Niemiecki wywiad o wyzwaniach dla polityki zagranicznej
13 listopada w przemówieniu dla związanej z CSU fundacji Hanns-Seidel-Stiftung szef Federalnej Służby Wywiadowczej (BND) Bruno Kahl scharakteryzował pięć głównych wyzwań dla bezpieczeństwa i polityki zagranicznej RFN do 2030 roku. Najważniejszym z nich jest kwestia sukcesji po Państwie Islamskim oraz udział w nim islamistów z Niemiec. Według BND do lipca br. w Syrii i Iraku walczyło ok. 940 osób z Niemiec, z których jedna trzecia wróciła do kraju. Na drugim miejscu szef BND wymienił wzrost mocarstwowych ambicji Moskwy. Wskazał, że „Rosja zamiast być partnerem dla europejskiego bezpieczeństwa, jest dziś potencjalnym zagrożeniem”. Odpowiedzią na wyzwania ze strony Rosji jest zdaniem szefa BND konieczność wzmocnienia stosunków z USA. Według Kahla Europa będzie w stanie stworzyć wiarygodną przeciwwagę dla Rosji na flance wschodniej wyłącznie z pomocą USA. Mimo to należy utrzymywać z Rosją bliskie kontakty gospodarcze, polityczne i pomiędzy społeczeństwami. Na kolejnych miejscach Kahl jako potencjalnie ważne dla Niemiec wymienia: załamanie się rozwoju Chin, proliferację broni masowego rażenia oraz migracje z Afryki do Europy, wskazując, że pomoc rozwojowa nie niweluje przyczyn migracji, tylko ją zwiększa. Termin przemówienia był konsultowany z kanclerz Angelą Merkel.
Komentarz
- Fragment dotyczący Rosji wpisuje się we wcześniejszą krytykę Moskwy zarówno ze strony BND (dotyczyło to jednak przede wszystkim możliwości rosyjskiej ingerencji w trakcie wyborów do Bundestagu), jak i tez zawartych w przygotowanej przez Ministerstwo Obrony z 2016 roku białej księdze, w której Rosję traktuje się jako „wyzwanie dla bezpieczeństwa”. W wypowiedzi Kahla nowością jest stwierdzenie, że Rosja poprzez swój potencjał atomowy mogłaby zagrozić bezpieczeństwu RFN. Dodatkowo szef BND zwrócił uwagę na możliwość wywarcia presji na Berlin za pomocą rakiet krótkiego zasięgu z obwodu kaliningradzkiego.

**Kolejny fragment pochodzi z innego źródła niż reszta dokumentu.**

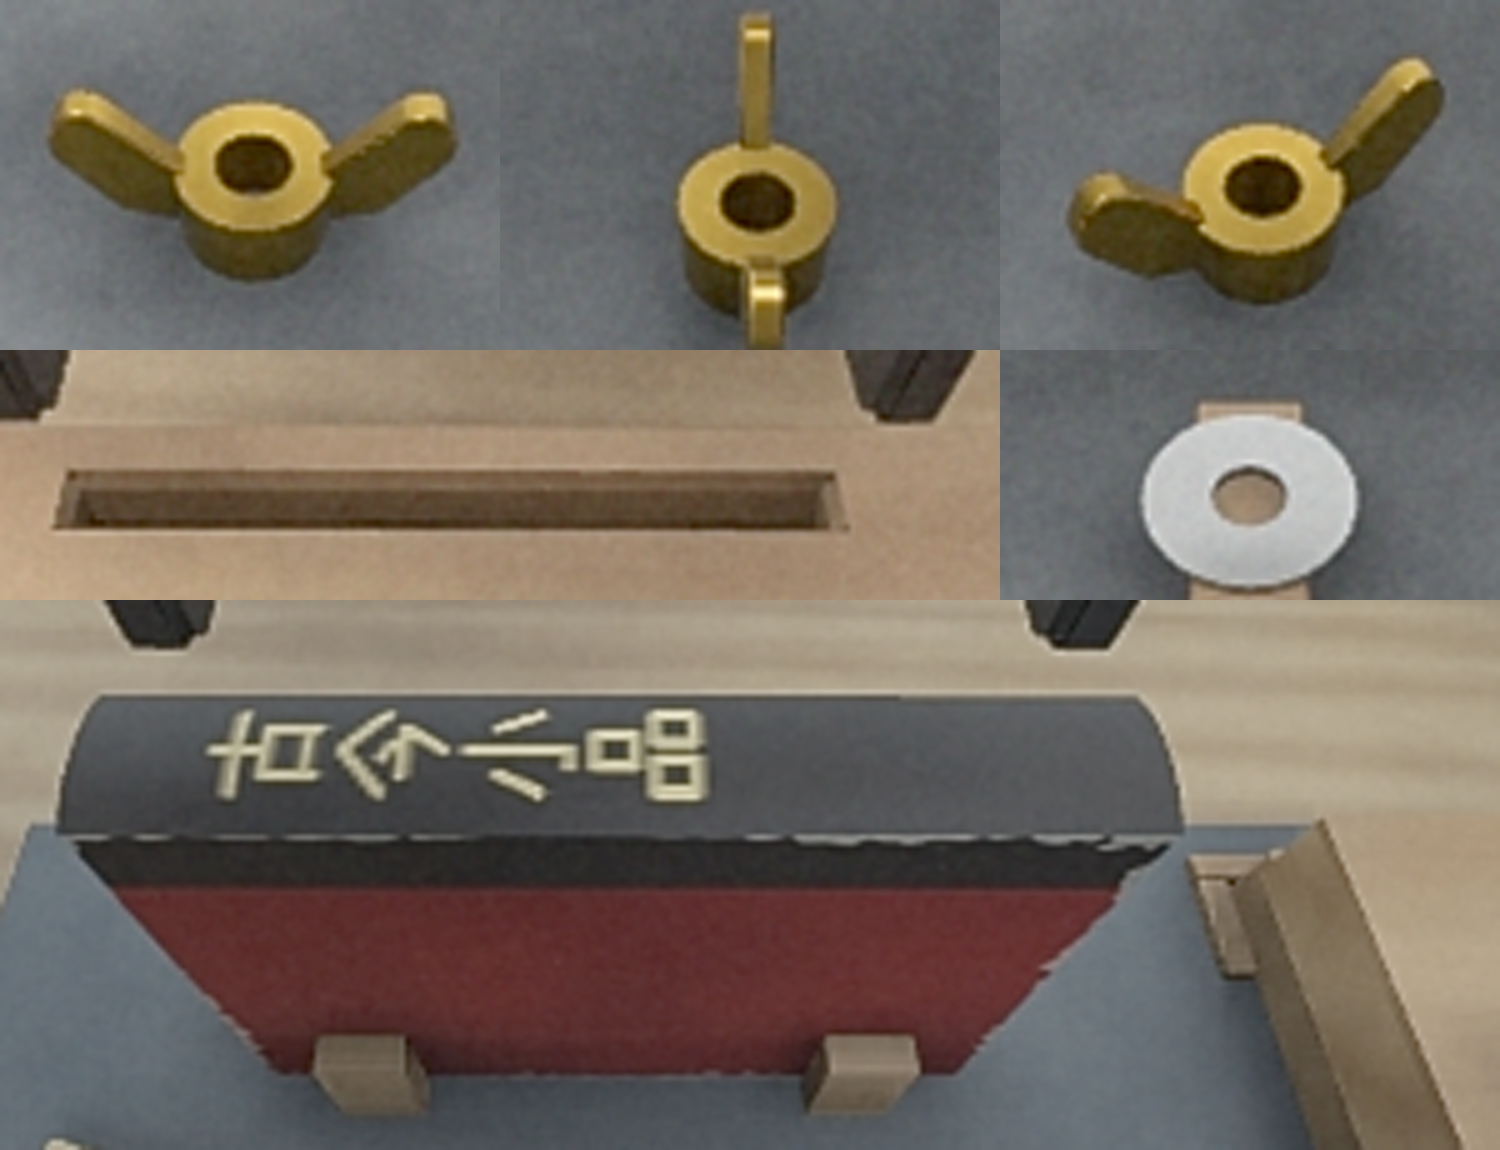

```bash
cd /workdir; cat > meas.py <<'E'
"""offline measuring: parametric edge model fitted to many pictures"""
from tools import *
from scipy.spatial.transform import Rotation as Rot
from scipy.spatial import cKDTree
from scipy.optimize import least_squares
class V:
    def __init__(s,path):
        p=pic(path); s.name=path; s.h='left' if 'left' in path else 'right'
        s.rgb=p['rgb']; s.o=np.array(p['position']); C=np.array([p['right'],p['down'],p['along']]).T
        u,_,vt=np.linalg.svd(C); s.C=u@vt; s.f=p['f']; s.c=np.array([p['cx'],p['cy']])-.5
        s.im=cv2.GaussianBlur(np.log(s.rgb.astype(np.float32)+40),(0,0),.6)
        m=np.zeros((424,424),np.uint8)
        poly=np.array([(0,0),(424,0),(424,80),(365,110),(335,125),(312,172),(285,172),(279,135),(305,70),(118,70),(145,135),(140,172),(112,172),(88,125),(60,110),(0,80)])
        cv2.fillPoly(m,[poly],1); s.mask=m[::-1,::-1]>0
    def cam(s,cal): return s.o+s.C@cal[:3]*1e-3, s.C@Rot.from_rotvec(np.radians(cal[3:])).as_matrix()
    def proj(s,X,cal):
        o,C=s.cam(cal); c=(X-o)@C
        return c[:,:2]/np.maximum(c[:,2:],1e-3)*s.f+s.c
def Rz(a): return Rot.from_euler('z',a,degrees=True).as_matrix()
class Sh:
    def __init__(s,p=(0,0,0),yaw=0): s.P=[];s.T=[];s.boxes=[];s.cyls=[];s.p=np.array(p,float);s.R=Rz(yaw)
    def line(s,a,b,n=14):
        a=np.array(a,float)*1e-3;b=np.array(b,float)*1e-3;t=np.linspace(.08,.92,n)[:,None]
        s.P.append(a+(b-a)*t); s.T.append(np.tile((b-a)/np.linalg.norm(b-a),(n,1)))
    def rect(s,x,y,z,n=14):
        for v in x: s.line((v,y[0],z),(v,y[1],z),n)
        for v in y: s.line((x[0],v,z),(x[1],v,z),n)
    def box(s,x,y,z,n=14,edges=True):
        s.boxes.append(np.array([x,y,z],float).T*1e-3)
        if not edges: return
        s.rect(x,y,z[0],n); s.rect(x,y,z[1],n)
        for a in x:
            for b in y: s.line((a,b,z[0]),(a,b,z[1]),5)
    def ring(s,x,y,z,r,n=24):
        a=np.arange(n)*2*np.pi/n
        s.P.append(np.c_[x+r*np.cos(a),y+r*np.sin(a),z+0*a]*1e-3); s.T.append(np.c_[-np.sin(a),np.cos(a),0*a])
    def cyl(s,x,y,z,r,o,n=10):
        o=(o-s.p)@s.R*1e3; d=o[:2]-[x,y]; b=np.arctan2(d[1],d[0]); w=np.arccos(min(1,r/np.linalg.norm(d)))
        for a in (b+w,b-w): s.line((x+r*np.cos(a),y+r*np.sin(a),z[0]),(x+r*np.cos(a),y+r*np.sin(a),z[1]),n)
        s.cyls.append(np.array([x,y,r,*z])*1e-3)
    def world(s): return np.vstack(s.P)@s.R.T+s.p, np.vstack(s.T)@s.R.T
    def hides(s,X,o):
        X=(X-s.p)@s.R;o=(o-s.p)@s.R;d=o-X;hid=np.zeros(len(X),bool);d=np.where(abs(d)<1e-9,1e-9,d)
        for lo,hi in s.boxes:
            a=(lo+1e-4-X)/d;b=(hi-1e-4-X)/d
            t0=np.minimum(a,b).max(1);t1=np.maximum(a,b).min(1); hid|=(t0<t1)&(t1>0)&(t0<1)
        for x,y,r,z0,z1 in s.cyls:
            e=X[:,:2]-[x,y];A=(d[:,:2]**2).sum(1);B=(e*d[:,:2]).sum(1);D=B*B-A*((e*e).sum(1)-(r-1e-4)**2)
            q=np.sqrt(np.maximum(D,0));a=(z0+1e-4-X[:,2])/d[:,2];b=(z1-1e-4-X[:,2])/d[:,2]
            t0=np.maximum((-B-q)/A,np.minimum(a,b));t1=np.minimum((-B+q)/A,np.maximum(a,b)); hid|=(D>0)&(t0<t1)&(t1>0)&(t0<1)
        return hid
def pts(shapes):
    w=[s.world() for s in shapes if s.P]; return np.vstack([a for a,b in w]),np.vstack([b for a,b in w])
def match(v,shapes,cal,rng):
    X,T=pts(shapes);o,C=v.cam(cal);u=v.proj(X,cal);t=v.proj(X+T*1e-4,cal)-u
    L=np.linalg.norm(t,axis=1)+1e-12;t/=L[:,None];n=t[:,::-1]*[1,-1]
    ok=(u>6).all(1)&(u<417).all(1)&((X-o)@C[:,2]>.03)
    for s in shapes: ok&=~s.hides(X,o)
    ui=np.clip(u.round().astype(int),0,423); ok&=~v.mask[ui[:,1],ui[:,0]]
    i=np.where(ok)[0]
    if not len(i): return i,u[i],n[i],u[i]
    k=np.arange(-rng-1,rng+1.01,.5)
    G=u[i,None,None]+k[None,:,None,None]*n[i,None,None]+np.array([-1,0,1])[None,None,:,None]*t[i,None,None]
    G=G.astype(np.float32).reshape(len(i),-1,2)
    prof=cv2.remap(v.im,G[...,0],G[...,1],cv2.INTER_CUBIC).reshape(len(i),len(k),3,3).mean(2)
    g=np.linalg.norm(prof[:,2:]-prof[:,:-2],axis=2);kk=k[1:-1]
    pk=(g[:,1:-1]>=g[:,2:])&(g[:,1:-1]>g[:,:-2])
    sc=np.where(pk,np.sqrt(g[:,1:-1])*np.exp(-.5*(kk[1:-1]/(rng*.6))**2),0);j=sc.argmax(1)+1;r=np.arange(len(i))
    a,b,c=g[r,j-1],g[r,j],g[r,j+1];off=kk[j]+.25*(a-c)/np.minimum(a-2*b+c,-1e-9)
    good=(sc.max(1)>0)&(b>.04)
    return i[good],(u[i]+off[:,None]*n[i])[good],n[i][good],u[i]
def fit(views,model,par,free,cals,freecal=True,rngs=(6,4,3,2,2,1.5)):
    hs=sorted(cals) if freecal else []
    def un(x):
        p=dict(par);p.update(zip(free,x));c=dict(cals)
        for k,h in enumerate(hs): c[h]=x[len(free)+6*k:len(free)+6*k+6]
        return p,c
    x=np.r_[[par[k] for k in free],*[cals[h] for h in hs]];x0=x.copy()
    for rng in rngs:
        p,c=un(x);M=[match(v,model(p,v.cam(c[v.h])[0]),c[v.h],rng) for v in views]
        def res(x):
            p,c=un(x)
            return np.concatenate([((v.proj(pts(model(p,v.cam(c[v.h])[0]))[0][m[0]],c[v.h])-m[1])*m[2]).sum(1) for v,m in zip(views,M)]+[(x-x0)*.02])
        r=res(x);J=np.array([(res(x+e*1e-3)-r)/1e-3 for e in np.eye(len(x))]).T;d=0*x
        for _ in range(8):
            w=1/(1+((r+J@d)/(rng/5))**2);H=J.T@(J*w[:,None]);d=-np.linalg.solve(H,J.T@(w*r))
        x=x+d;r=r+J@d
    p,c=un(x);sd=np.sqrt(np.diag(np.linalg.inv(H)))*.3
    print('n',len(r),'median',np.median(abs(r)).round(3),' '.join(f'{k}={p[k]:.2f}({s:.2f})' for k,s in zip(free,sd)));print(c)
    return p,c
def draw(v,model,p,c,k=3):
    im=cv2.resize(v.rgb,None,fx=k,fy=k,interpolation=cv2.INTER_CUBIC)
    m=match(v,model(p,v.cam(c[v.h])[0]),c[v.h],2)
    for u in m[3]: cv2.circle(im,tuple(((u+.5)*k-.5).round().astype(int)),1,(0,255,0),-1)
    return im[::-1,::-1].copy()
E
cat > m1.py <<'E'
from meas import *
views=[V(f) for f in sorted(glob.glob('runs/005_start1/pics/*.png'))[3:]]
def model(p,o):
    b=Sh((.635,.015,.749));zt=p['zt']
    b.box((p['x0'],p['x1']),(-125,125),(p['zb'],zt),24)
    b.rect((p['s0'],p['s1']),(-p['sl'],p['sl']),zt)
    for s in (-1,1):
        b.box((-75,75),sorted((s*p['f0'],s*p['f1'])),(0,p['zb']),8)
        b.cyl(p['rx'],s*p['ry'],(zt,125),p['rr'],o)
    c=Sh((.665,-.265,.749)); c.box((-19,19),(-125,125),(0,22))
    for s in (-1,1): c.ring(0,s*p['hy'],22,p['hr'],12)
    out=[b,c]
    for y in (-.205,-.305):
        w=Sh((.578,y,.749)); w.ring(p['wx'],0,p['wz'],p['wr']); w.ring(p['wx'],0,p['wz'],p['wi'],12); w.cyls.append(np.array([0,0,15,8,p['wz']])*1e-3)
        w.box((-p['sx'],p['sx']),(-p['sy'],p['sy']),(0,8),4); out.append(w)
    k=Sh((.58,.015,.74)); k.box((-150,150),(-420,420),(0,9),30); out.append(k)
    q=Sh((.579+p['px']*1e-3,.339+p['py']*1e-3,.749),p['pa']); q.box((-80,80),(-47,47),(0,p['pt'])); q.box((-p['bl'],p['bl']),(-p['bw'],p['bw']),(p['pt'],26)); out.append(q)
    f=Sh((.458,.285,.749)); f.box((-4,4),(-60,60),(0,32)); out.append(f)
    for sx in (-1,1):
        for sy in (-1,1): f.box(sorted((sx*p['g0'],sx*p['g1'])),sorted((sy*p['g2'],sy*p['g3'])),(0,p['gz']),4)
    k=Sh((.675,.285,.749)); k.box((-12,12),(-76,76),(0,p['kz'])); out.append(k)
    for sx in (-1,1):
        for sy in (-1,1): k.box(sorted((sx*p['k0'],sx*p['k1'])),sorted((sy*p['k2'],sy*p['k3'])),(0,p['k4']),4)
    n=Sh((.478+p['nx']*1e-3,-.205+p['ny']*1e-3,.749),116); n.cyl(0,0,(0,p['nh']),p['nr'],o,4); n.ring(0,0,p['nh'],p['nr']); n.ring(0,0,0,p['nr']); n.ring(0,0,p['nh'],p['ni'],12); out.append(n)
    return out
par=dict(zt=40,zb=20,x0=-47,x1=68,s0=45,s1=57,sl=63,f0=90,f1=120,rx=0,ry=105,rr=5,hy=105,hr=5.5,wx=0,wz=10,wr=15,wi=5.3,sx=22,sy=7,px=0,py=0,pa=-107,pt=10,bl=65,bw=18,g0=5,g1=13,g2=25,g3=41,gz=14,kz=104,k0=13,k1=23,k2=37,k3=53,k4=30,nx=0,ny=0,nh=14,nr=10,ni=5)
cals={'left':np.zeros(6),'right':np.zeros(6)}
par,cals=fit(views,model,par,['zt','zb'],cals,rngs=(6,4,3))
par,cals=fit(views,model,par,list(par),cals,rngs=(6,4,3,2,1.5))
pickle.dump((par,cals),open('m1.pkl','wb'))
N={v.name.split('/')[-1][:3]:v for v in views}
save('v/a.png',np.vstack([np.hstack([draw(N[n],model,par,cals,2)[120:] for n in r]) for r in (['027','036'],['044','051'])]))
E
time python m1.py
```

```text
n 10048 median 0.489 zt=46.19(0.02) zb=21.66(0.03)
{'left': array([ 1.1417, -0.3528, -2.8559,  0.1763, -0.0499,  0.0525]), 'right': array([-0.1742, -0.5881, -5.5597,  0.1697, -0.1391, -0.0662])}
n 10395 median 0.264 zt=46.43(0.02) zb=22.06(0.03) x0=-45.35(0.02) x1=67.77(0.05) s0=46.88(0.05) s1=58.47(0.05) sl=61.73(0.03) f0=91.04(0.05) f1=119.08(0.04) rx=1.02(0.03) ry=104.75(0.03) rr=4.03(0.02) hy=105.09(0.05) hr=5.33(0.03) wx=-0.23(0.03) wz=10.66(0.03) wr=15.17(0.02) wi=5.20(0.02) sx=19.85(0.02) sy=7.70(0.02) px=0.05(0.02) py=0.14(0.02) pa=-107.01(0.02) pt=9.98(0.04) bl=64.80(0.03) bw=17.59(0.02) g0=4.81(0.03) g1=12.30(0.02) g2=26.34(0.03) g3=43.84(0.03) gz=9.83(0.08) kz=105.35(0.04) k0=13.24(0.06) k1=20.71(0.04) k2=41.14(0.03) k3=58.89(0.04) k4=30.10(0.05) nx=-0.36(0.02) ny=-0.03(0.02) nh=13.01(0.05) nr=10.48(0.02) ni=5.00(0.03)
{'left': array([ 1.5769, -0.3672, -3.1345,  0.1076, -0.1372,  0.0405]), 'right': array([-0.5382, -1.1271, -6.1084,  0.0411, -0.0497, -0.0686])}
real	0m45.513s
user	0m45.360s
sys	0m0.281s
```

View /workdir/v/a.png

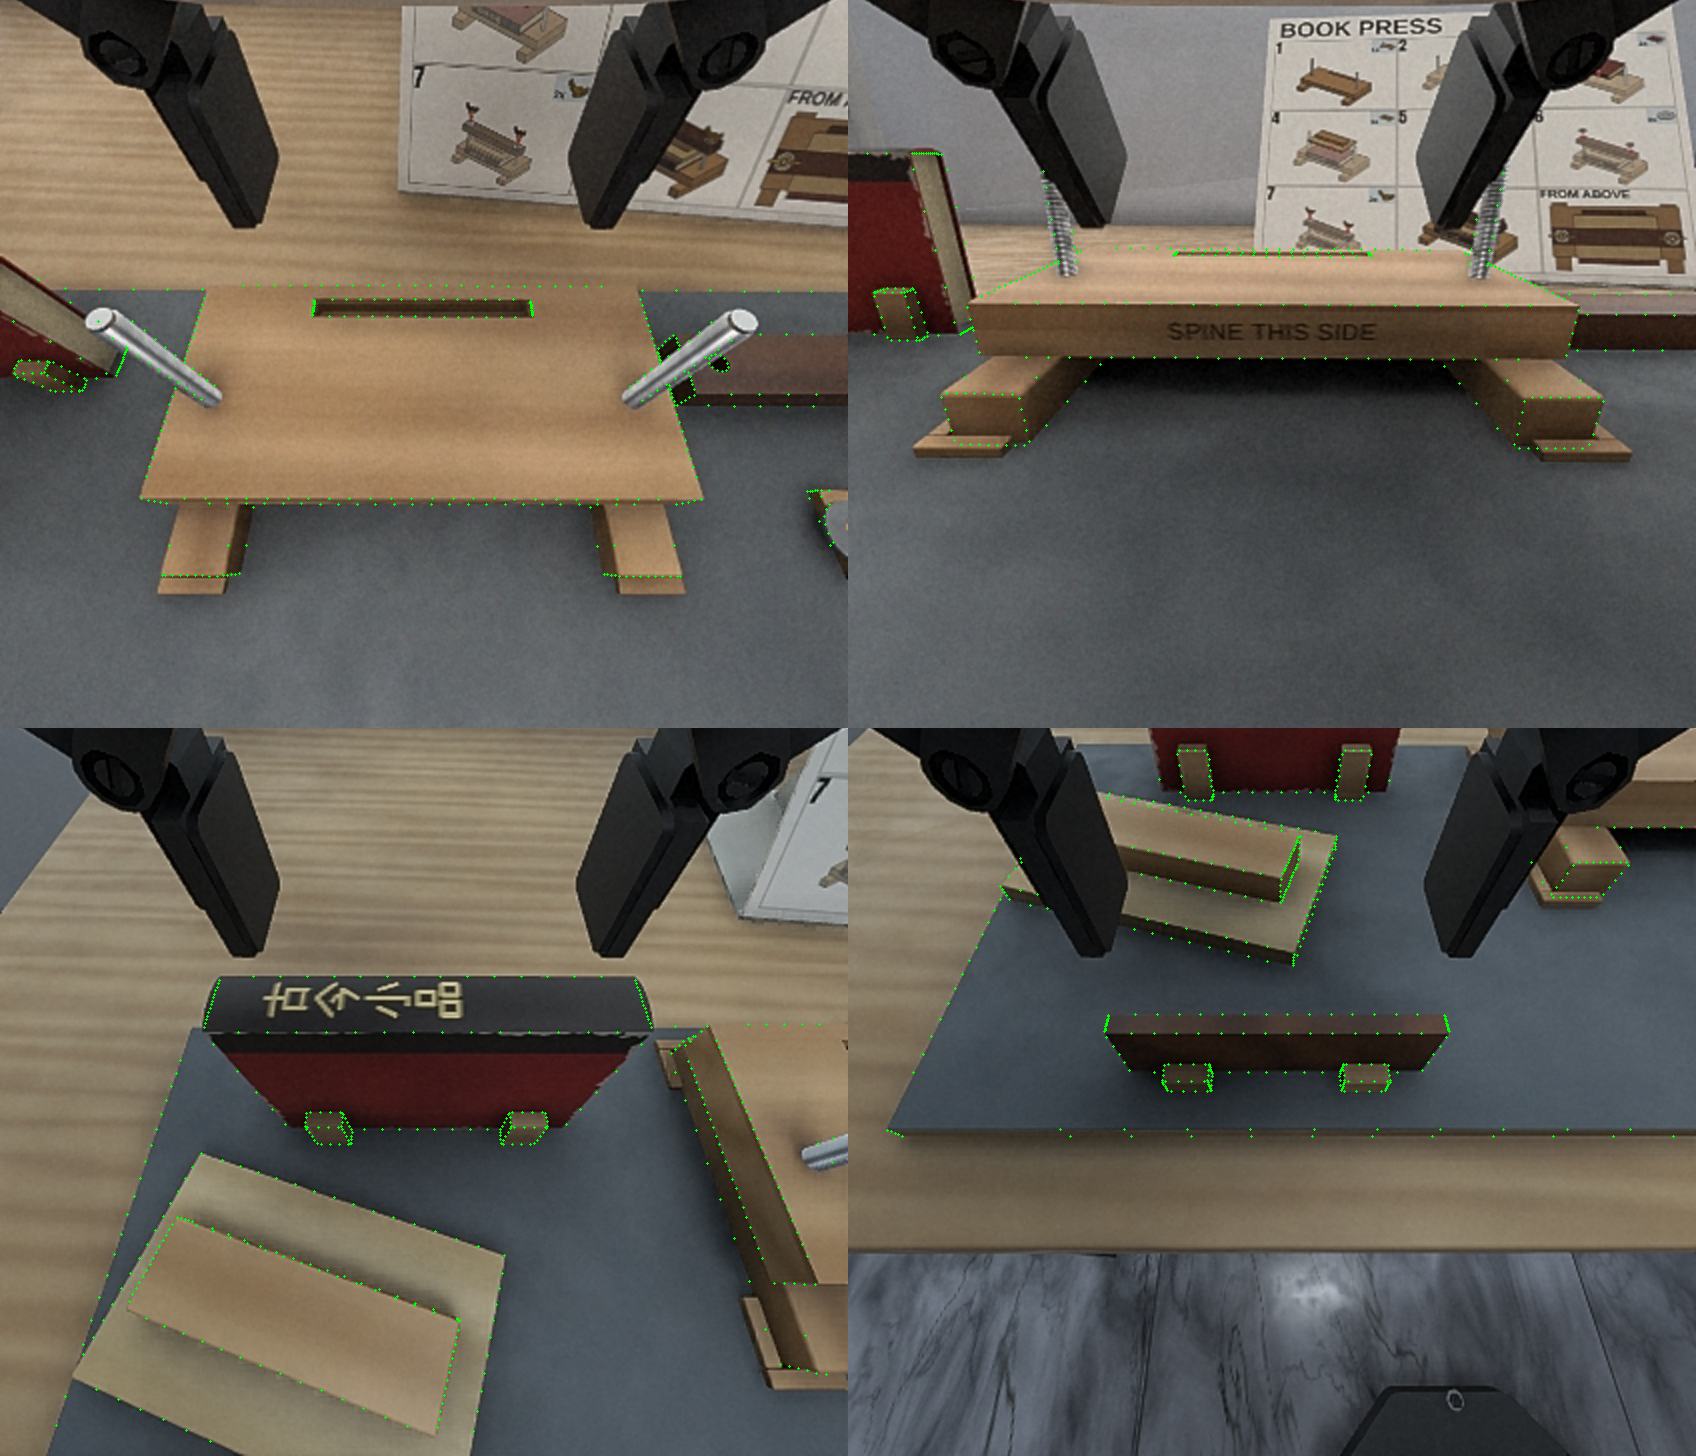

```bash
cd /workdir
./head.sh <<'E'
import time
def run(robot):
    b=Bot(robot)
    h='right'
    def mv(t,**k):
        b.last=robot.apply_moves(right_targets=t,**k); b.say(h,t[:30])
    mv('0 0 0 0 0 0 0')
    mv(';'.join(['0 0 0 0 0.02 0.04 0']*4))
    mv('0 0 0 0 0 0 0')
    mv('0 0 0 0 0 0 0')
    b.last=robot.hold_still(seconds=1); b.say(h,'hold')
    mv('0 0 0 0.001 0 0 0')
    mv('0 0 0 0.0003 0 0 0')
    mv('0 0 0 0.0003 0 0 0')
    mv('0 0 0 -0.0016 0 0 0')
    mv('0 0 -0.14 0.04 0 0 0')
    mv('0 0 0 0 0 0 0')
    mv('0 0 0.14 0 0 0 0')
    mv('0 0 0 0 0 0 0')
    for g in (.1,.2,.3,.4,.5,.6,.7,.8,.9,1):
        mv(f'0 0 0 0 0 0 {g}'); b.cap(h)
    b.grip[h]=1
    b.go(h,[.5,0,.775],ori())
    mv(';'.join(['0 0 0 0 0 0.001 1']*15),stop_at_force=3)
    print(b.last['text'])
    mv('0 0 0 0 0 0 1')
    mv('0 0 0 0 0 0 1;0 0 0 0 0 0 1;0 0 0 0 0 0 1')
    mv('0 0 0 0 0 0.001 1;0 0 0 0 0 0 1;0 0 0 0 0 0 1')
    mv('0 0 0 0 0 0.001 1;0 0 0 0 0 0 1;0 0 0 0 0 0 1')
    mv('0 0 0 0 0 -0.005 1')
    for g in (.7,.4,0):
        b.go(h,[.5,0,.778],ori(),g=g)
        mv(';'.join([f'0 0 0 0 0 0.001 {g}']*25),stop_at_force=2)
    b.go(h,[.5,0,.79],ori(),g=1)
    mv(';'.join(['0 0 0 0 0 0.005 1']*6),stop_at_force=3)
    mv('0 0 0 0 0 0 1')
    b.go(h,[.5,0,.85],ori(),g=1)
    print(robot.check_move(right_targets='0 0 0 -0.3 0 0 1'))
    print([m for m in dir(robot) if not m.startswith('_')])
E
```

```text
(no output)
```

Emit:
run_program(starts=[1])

- Kahl wskazując jednoznacznie na USA jako fundament europejskiego bezpieczeństwa, wpisuje się w trwającą debatę o przyszłości relacji transatlantyckich po stronie zwolenników bliższej współpracy z Waszyngtonem. Na początku października zwolennicy tego podejścia opublikowali w New York Times i Die Zeit deklarację, w której opowiadają się za dalszą współpracą w dziedzinie bezpieczeństwa i obrony opartą na sojuszu z USA i NATO oraz podkreślają swój sceptycyzm wobec budowania alternatywnej polityki bezpieczeństwa w Europie. Krytycy takiego podejścia wskazują na zmianę polityki USA w trakcie prezydentury Donalda Trumpa i konieczność wypracowania własnych zdolności w europejskiej polityce zagranicznej i obronnej w bliższej współpracy z Francją.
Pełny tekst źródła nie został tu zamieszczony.